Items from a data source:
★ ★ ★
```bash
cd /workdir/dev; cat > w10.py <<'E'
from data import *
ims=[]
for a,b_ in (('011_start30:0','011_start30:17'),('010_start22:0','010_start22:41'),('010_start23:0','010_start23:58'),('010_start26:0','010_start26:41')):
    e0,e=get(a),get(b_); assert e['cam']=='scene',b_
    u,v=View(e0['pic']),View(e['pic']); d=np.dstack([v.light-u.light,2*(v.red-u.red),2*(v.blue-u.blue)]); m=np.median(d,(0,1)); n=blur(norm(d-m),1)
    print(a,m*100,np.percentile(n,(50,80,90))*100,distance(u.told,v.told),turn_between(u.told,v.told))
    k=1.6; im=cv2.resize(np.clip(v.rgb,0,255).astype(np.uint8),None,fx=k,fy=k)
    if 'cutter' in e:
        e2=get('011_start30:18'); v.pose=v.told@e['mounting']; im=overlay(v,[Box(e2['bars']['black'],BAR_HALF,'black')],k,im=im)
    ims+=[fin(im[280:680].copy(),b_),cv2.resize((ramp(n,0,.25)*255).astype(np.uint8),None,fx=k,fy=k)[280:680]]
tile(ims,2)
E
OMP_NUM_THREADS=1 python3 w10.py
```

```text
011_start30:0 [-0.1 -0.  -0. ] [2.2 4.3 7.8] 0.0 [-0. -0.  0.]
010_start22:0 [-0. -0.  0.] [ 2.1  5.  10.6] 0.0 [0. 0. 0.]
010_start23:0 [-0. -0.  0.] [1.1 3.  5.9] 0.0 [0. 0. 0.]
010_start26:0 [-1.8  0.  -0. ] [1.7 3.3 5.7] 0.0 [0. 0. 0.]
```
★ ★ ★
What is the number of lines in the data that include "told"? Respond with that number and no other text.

2